My excuse for having been missing in action from Epicurean Epistles for a while is that we were away on holiday for a week which meant a holiday from everything (blogging and the dreaded fasting diet included ((more on that later)). When I reluctantly returned to my computer, there were literally hundreds of emails awaiting me. Mostly wastes of space. I haven’t exactly spent all this time attending to them, but certainly a fair amount of it. What possessed me to think I’d ever have time to read even a fraction of the miscellaneous bulletins I’d subscribed to, I have no idea. Anyway the deck has been cleared and now to the holiday.
Overstressed and under-recreated as we were, a week away in a secluded beach-front hideaway at Port Julia on the Yorke Peninsula was just the restorative we needed. We stayed at Julia Park, a holiday house set on a cliff-top overlooking 180 degree views of the sea. As locations go, this one equals anything the world’s more exotic and costly locales have to offer. As well as waking to a sweeping seascape each morning, the holiday maker has the bonus of complete seclusion, as the house is situated on nine acres of natural bush with direct access to a private and stunningly beautiful beach.

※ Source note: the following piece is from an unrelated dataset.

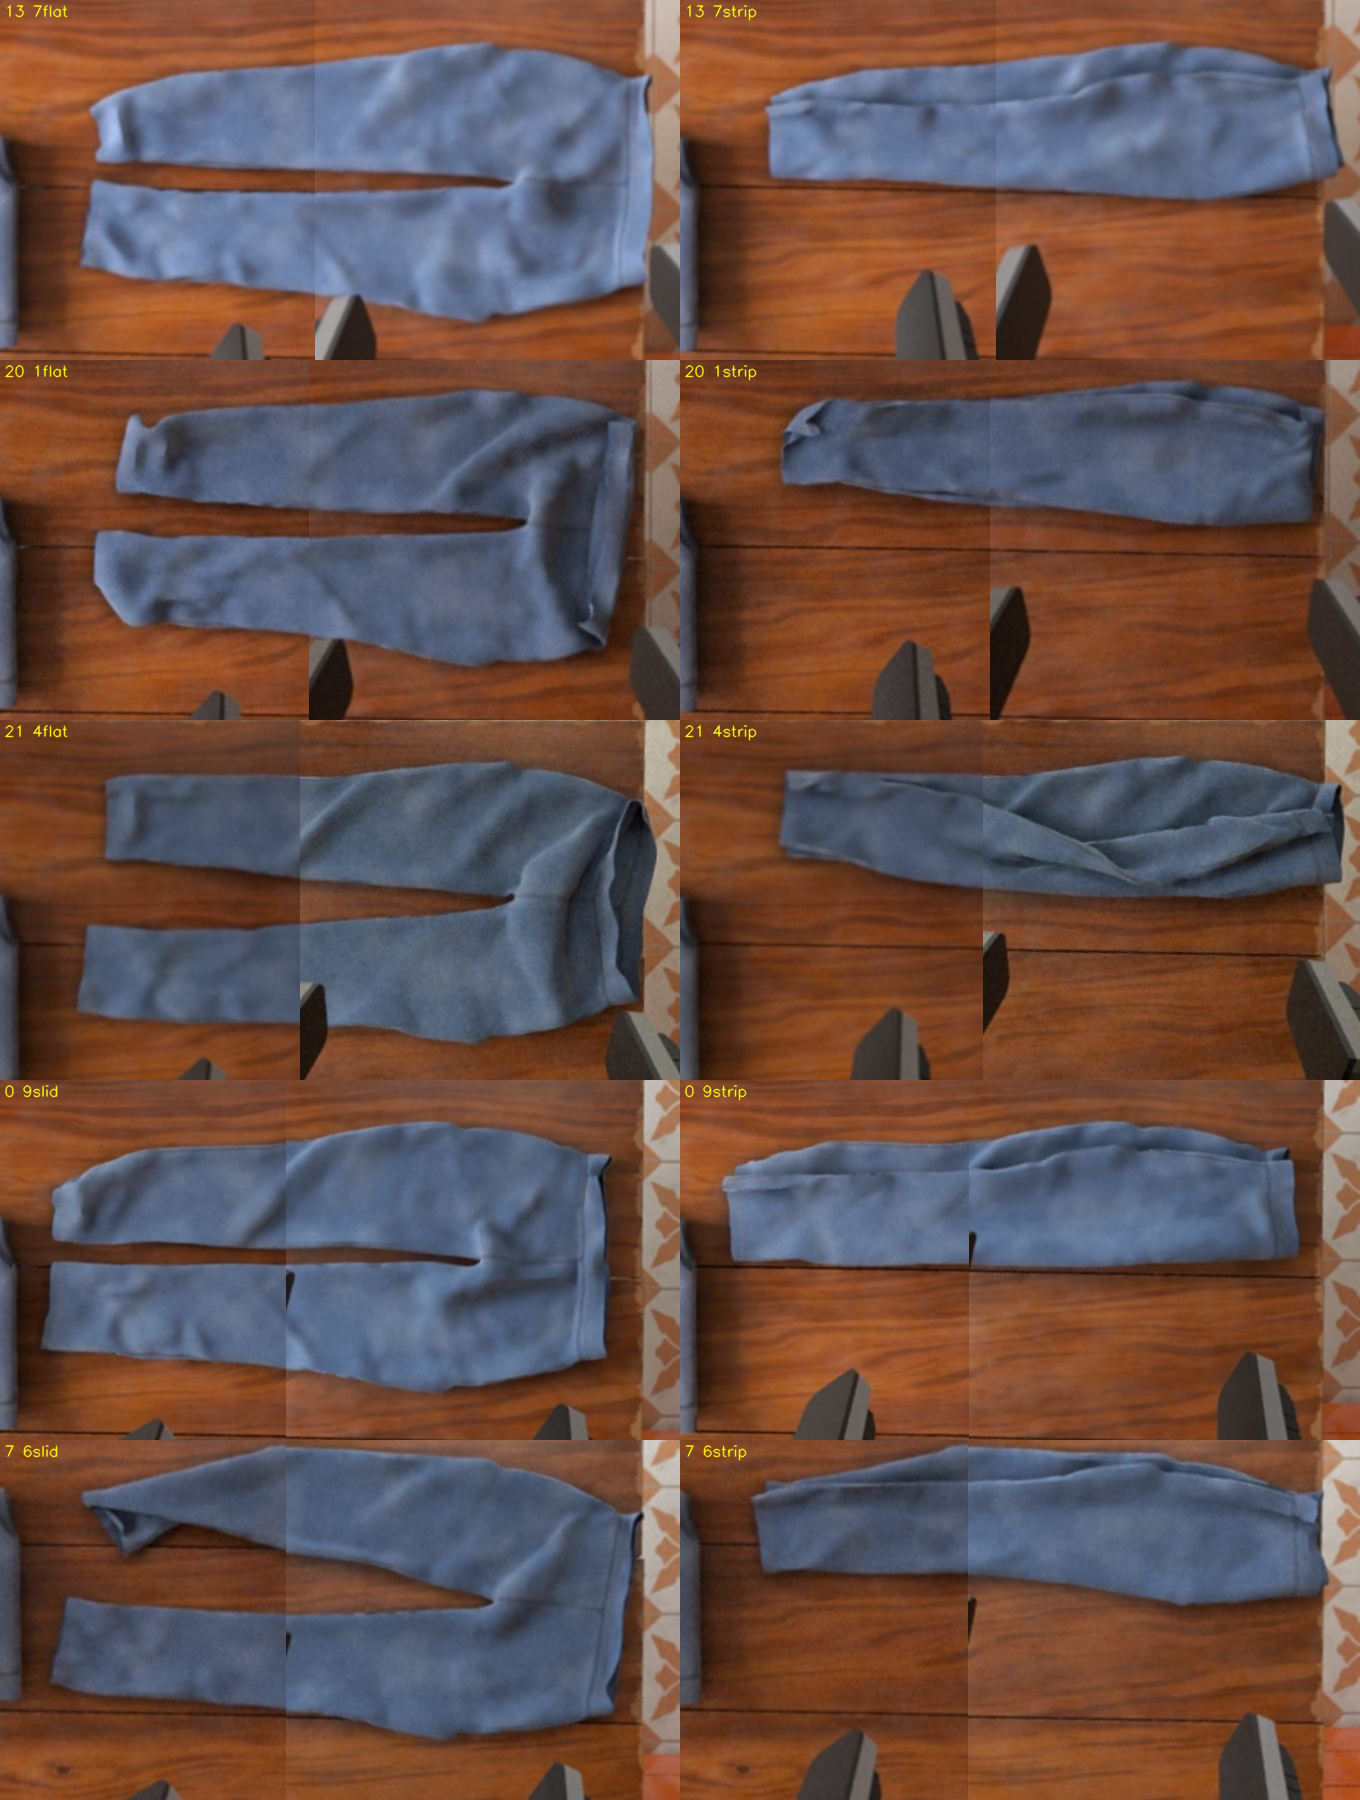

There is nothing to interrupt the silence, other than the sound of birds and the occasional drone of a fisherman’s outboard motor.
Port Julia is located between Ardrossan and Port Vincent on the eastern side of the peninsula and like many such places in the region, caters mainly to fishermen and beach lovers. The seascapes along this stretch of the Gulf St Vincent are as spectacular as any I’ve seen, characterised by pristine stretches of white sand, deep blue seas, rocky outcrops and sparsely inhabited coastal inlets. Sheltered from the worst of the savage winds that buffet the Spencer Gulf side of the peninsula, the eastern beaches are tranquil havens. Showstopping sunrises come with the territory and make you wish you were a painter, or at least a better photographer.
While there we did what the environment lends itself to – walking, beach-combing, bike riding, meditating, reading, gazing in awe at the scenery, fishing (on the part of HWMBF) and of course eating and drinking. As well, we communed with nature and encountered at various ranges dolphins, lizards, rabbits, kangaroos, emus (most memorably on one occasion a mother with chicks), a snake (dead fortunately), birds of all kinds, including one morning on the beach a snoozing shag on a rock. When he woke up to see a human shag on a rock in close proximity, he didn’t seem anywhere near as excited about the photo op as I was.
Turning to things epicurean, as you would expect with a coastline that stretches forever, the Yorke Peninsula is a mecca for fishermen. Every horizontal surface close to the water seemed to boast at least one supremely patient angler. Not a sport for the quickly bored, fishing is an occupation that isn’t for everyone but for those who love it, dining on their freshly caught spoils is ample reward for the hours of watchful waiting. Failing such reward from HWMBF’s endeavours, we had to find ours in a local pub. Pub fare is the way to go in this region and with menus featuring local seafood, beachfront locations and friendly service, you don’t need to look any further for a great dining experience.
Port Vincent’s Ventnor Hotel is a prime example. The dining room looks out over the vista below and on a balmy spring evening with a chilled white wine in hand you begin to feel things just might be alright. As indeed they were, thanks also to some succulent oysters and perhaps the best lightly battered King George Whiting I’ve had in a long time. It was so delectable, I couldn’t pause from consuming it long enough to take a photo. Other seafood on offer in various places includes crayfish, snapper, garfish, prawns, snapper and more.
While there we visited quite a few of the other attractions, including the gorgeous and meticulously cared for Innes National Park, at the very foot of the peninsula. Stretching for 9,415 hectares, the park boasts rugged cliffs, sandy beaches, coastal bushland and many camp sites, walking trails and great fishing locations.
Whatever else we saw though, nothing could compete with our own private stretch of sand, lapping waves, brooding rocks and endless blue. Returning to that vista each day, or waking up to it in the morning was balm for the soul. It’s remarkable how bringing your focus back down to the small things like the sound of rippling water over rocks or the crunch of salt encrusted seaweed under your feet readjusts your perspective to a far calmer vantage point.